Trinity, Person, etc, as necessary to unmask false teachers

With all the fuss of late on the Trinity and Elephant Room II, I have found it interesting that my reading of Calvin’s Institutes this year has brought me to a particular section.  Book I, Chapter 13, Section 4 is titled “The church has regarded expressions like “Trinity,” “Person,” etc., as necessary to unmask false teachers.  As you probably know nothing is new under the sun.  Enjoy the section.

4. Such novelty (if novelty it should be called) becomes most requisite, when the truth is to be
maintained against calumniators who evade it by quibbling. Of this, we of the present day have too
much experience in being constantly called upon to attack the enemies of pure and sound doctrine.
These slippery snakes escape by their swift and tortuous windings, if not strenuously pursued, and
when caught, firmly held. Thus the early Christians, when harassed with the disputes which heresies
produced, were forced to declare their sentiments in terms most scrupulously exact in order that
no indirect subterfuges might remain to ungodly men, to whom ambiguity of expression was a kind
of hiding-place. Arius confessed that Christ was God, and the Son of God; because the passages
of Scripture to this effect were too clear to be resisted, and then, as if he had done well, pretended
to concur with others. But, meanwhile, he ceased not to give out that Christ was created, and had
a beginning like other creatures. To drag this man of wiles out of his lurking-places, the ancient
Church took a further step, and declared that Christ is the eternal Son of the Father, and
consubstantial with the Father. The impiety was fully disclosed when the Arians began to declare
their hatred and utter detestation of the term μ . Had their first confession—viz. that Christ
was God, been sincere and from the heart, they would not have denied that he was consubstantial
with the Father. Who dare charge those ancient writers as men of strife and contention, for having
debated so warmly, and disturbed the quiet of the Church for a single word? That little word
distinguished between Christians of pure faith and the blasphemous Arians. Next Sabellius arose,
who counted the names of Father, Son, and Holy Spirit, as almost nonentities; maintaining that
they were not used to mark out some distinction, but that they were different attributes of God, like
many others of a similar kind. When the matter was debated, he acknowledged his belief that the
Father was God, the Son God, the Spirit God; but then he had the evasion ready, that he had said
nothing more than if he had called God powerful, and just, and wise. Accordingly, he sung another
note—viz. that the Father was the Son, and the Holy Spirit the Father, without order or distinction.
The worthy doctors who then had the interests of piety at heart, in order to defeat it is man’s
dishonesty, proclaimed that three subsistence were to be truly acknowledged in the one God. That
they might protect themselves against tortuous craftiness by the simple open truth, they affirmed
that a Trinity of Persons subsisted in the one God, or (which is the same thing) in the unity of God.

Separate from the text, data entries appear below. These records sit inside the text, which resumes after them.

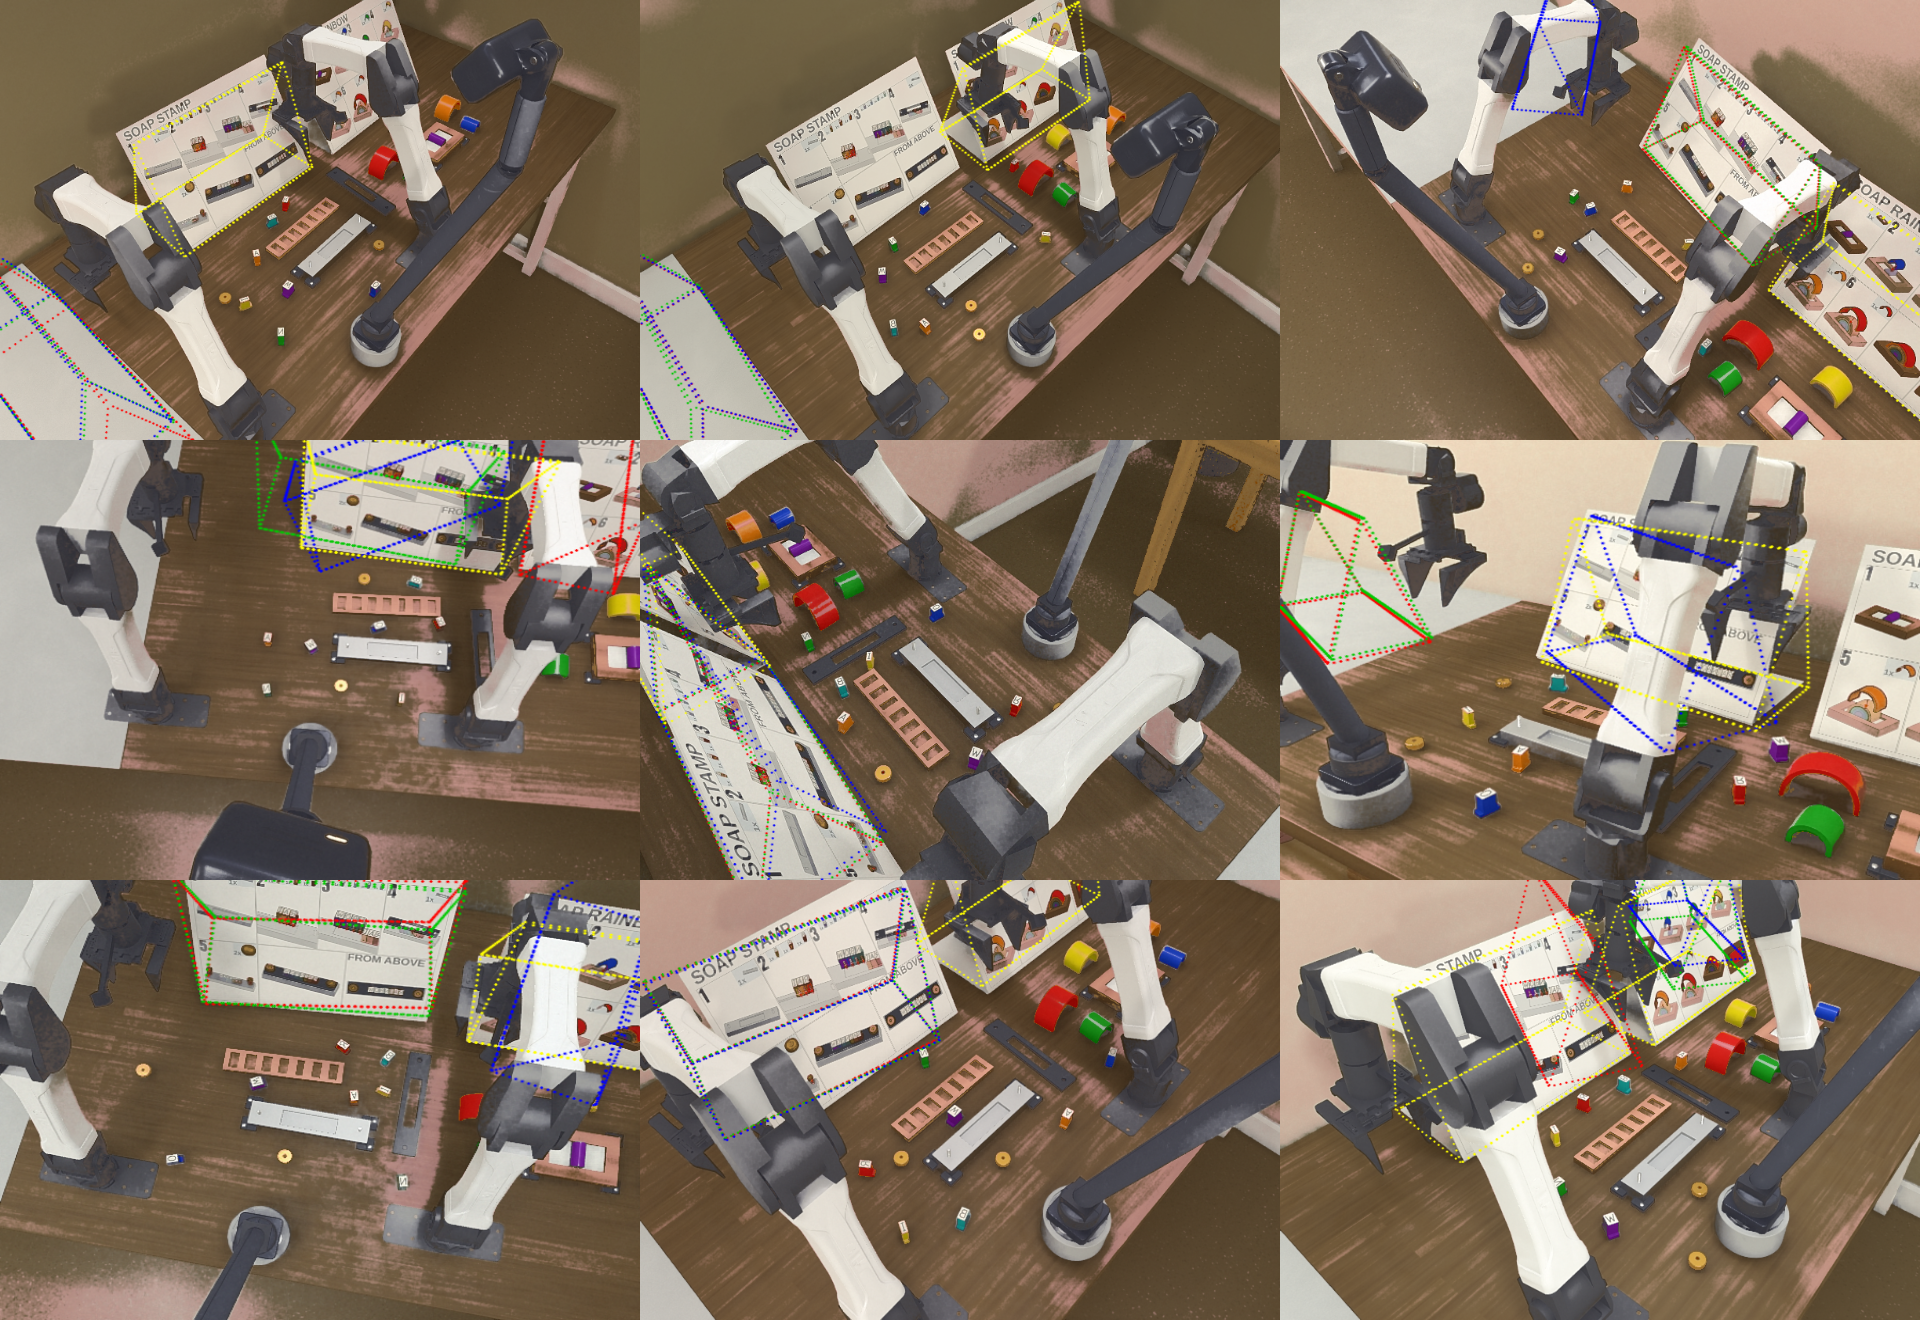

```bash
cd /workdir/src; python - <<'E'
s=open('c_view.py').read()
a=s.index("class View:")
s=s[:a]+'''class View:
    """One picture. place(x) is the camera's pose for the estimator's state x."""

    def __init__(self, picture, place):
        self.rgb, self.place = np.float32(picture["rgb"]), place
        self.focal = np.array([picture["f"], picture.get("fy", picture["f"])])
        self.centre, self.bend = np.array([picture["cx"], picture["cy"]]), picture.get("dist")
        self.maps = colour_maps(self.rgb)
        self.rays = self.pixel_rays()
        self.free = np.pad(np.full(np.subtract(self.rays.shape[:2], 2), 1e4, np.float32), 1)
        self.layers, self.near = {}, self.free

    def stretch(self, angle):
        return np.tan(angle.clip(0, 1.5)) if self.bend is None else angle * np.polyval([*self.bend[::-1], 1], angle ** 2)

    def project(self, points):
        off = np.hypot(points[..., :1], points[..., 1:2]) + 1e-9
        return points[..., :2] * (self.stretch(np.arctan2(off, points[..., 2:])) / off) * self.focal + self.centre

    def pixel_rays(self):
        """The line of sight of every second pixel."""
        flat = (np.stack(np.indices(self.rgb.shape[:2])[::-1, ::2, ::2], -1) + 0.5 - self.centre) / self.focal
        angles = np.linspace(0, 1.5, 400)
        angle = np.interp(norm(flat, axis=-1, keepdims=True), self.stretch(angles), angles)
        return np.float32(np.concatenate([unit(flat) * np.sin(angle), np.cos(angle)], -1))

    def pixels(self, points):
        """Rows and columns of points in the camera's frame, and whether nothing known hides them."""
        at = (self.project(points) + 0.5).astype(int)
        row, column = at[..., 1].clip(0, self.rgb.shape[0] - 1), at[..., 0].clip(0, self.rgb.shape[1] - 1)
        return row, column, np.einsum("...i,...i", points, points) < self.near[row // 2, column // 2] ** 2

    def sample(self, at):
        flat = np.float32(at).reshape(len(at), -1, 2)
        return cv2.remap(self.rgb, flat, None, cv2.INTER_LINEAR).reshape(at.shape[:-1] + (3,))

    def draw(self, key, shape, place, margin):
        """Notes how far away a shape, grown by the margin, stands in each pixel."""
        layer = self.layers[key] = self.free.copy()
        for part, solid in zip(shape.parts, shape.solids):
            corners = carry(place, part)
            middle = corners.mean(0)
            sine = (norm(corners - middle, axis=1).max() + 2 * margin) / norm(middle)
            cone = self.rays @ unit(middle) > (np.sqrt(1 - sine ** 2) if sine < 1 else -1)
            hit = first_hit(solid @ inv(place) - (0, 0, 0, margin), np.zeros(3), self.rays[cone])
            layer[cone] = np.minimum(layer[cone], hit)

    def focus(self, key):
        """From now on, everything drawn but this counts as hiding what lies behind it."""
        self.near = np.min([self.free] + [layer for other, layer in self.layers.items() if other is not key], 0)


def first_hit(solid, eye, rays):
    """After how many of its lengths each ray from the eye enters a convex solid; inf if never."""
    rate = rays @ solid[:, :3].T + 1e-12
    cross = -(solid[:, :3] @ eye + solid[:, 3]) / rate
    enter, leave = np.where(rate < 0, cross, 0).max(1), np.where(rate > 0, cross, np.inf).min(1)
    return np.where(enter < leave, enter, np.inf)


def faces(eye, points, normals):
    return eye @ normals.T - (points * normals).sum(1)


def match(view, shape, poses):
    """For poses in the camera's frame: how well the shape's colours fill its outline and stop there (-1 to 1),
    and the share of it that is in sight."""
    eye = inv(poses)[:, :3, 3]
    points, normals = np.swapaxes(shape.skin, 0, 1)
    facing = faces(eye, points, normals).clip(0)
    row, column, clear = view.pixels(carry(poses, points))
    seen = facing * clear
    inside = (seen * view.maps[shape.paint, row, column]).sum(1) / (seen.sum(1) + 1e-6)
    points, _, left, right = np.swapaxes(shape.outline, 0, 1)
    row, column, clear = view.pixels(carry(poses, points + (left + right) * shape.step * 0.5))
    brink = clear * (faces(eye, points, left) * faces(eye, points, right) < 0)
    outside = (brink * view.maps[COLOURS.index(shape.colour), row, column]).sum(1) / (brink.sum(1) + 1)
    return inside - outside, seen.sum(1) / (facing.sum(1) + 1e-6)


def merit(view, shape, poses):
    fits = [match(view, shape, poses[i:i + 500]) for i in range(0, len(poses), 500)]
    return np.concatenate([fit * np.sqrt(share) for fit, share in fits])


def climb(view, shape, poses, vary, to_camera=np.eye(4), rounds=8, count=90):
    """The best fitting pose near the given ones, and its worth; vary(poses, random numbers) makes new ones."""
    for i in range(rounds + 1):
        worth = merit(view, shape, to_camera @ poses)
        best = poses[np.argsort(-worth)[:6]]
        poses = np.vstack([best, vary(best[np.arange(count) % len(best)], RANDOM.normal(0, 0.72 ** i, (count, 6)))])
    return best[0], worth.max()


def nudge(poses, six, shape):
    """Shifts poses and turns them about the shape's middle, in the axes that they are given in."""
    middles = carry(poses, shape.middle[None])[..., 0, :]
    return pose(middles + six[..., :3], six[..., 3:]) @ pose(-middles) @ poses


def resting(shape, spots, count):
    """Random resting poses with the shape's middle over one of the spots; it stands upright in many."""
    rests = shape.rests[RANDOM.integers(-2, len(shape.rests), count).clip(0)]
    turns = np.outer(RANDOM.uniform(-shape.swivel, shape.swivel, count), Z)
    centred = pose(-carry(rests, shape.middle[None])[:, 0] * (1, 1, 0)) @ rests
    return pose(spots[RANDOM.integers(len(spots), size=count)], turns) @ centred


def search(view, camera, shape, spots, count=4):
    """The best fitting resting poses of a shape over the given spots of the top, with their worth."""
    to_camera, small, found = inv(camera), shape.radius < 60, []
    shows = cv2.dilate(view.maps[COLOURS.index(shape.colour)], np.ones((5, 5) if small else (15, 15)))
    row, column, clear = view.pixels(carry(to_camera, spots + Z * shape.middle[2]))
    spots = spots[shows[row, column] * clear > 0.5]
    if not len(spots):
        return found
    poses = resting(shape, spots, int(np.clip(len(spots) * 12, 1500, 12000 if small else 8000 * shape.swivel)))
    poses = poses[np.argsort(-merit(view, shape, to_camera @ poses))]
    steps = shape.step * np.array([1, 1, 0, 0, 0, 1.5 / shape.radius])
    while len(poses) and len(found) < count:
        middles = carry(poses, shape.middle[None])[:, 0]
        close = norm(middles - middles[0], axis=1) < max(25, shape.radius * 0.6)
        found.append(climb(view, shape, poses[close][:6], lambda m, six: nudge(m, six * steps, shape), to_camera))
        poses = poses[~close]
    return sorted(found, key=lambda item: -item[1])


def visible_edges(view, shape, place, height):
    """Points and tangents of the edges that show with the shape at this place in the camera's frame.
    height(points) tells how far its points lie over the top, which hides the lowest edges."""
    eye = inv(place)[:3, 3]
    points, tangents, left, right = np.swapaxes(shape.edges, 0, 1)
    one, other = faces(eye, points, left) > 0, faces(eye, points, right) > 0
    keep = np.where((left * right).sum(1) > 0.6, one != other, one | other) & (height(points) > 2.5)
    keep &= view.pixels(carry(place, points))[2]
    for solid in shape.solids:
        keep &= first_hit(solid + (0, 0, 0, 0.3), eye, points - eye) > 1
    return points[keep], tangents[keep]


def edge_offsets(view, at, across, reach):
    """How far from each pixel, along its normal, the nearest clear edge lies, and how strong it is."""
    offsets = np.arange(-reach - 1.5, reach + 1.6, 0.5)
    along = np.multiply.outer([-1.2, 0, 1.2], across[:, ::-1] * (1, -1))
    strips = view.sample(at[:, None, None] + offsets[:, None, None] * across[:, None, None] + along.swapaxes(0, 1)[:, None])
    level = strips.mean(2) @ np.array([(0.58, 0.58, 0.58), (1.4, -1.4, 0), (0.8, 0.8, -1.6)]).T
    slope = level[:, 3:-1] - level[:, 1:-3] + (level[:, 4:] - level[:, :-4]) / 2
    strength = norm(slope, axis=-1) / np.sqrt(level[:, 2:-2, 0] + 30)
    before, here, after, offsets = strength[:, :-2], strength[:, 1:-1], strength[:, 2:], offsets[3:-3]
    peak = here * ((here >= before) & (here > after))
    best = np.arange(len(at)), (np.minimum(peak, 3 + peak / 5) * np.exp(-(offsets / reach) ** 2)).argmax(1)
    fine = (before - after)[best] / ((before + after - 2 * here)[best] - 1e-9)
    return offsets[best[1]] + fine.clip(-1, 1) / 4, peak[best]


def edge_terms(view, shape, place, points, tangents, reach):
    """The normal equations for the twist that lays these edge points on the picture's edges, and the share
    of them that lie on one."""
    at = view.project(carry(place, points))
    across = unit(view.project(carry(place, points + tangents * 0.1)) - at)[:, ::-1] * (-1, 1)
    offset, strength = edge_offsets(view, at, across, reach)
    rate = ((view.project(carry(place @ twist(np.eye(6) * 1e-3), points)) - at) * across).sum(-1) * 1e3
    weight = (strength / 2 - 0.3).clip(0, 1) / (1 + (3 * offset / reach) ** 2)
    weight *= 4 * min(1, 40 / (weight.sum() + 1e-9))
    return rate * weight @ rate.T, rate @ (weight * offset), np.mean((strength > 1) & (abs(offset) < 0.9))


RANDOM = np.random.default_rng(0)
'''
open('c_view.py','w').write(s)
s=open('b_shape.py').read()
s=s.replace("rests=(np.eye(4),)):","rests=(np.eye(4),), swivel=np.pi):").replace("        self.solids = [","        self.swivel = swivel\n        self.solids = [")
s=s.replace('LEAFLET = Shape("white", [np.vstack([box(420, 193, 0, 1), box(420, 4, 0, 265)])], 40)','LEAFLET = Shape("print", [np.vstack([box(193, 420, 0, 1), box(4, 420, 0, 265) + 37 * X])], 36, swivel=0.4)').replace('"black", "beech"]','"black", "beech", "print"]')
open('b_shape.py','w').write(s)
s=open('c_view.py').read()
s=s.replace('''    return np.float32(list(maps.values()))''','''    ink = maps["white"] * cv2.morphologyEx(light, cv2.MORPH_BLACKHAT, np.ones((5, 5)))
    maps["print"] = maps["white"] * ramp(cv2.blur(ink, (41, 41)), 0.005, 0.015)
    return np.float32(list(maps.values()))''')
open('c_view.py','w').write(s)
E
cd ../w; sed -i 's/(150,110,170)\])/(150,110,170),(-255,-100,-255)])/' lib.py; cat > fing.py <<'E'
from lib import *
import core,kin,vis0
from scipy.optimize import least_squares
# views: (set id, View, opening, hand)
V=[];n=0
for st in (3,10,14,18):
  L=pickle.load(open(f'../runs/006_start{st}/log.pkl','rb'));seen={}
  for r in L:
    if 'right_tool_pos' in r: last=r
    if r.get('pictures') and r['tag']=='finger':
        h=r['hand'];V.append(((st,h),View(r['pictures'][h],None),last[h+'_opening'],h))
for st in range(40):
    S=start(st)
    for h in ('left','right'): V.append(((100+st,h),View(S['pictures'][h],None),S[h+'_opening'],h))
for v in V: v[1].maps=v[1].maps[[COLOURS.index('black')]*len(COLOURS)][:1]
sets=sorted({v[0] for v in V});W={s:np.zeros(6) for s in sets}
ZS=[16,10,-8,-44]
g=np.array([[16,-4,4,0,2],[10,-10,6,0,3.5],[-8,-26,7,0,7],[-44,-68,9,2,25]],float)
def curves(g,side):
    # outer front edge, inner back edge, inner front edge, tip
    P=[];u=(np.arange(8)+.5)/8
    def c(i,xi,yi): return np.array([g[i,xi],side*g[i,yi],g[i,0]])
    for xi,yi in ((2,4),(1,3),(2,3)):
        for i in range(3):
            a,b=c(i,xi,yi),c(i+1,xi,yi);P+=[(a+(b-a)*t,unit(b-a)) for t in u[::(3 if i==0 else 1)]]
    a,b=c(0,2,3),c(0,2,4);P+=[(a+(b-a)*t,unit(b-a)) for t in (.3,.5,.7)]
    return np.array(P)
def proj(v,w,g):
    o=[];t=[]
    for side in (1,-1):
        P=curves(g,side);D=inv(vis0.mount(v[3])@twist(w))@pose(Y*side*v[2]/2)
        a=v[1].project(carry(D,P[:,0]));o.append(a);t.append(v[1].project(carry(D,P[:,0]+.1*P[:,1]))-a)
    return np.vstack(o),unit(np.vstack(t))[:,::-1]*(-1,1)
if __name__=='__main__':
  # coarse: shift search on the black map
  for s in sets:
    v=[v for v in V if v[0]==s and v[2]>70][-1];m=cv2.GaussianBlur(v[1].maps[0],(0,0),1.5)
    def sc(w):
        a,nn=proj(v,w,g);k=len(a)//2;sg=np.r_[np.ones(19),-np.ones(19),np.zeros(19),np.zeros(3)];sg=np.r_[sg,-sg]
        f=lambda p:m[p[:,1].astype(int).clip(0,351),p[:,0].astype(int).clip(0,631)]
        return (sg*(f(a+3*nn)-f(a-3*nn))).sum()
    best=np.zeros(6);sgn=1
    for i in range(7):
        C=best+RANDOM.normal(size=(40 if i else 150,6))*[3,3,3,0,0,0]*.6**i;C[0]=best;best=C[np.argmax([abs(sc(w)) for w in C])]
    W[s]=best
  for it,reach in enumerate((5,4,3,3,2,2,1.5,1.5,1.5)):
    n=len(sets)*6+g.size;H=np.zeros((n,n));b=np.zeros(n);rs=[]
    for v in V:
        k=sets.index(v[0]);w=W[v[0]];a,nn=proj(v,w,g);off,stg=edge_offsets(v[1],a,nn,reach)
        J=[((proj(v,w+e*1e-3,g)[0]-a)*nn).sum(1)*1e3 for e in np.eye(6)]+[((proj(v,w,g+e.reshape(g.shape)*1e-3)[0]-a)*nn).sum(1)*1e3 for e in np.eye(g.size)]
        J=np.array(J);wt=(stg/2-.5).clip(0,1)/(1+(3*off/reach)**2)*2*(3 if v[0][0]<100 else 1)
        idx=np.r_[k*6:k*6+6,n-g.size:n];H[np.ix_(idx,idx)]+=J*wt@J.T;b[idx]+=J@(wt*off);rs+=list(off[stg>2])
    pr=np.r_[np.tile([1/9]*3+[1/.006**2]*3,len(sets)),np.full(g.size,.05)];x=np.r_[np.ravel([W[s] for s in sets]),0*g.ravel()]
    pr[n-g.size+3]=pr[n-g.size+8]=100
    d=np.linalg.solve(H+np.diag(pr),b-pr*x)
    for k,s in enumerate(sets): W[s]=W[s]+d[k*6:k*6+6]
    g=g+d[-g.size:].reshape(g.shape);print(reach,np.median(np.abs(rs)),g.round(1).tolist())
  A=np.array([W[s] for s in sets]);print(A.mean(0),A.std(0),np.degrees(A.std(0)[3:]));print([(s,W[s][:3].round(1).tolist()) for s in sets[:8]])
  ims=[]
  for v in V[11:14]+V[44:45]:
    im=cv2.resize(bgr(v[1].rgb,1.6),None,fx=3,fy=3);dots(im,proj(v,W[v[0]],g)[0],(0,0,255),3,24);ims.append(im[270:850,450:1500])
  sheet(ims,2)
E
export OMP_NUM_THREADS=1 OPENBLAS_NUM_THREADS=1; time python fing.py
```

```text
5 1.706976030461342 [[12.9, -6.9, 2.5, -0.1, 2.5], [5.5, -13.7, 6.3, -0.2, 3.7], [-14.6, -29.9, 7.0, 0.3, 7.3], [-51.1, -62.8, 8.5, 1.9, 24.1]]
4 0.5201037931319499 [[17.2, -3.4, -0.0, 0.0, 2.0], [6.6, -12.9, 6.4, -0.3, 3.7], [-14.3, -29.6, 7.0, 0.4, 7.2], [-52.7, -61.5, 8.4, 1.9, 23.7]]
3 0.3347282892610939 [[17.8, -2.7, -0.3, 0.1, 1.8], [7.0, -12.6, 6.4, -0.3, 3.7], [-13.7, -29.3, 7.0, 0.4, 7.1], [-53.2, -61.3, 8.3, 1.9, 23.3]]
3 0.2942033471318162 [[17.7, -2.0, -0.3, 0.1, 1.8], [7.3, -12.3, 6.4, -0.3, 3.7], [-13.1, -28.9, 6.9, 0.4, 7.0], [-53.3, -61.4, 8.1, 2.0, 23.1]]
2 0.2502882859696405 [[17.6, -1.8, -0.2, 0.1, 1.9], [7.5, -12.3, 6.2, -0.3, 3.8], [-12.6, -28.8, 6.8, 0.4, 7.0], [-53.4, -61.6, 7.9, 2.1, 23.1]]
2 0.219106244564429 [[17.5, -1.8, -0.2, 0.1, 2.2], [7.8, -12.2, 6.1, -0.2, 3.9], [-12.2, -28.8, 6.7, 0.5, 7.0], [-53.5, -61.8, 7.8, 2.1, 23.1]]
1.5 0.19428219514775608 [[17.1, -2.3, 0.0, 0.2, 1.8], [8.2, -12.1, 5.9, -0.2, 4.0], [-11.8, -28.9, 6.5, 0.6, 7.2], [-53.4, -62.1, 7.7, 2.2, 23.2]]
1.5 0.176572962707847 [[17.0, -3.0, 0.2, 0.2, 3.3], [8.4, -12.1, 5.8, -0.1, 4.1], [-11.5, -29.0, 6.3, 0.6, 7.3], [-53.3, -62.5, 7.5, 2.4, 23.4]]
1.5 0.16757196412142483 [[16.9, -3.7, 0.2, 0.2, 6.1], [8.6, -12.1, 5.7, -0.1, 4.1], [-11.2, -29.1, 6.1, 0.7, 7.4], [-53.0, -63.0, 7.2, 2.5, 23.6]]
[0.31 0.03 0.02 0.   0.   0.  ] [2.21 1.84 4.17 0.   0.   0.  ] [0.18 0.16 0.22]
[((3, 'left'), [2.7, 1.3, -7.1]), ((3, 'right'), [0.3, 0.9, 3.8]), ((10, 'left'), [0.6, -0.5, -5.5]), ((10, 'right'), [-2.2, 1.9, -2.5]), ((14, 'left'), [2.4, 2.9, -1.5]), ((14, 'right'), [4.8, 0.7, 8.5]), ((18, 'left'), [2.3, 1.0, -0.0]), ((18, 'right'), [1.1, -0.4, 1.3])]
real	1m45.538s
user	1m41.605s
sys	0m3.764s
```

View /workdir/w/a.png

Text copied from CCEL PDF version.  Slightly different translation than the McNeill version linked above at WTS Books which I am reading.


One Response to Trinity, Person, etc, as necessary to unmask false teachers

  1. Niles Ferguson says:

    “to whom ambiguity of expression was a kind of hiding-place.” In the wake of all the TD Jakes hoopla, I would have enjoyed hearing Calvin himself asking the questions. I think we could have gotten to the root of where he stands.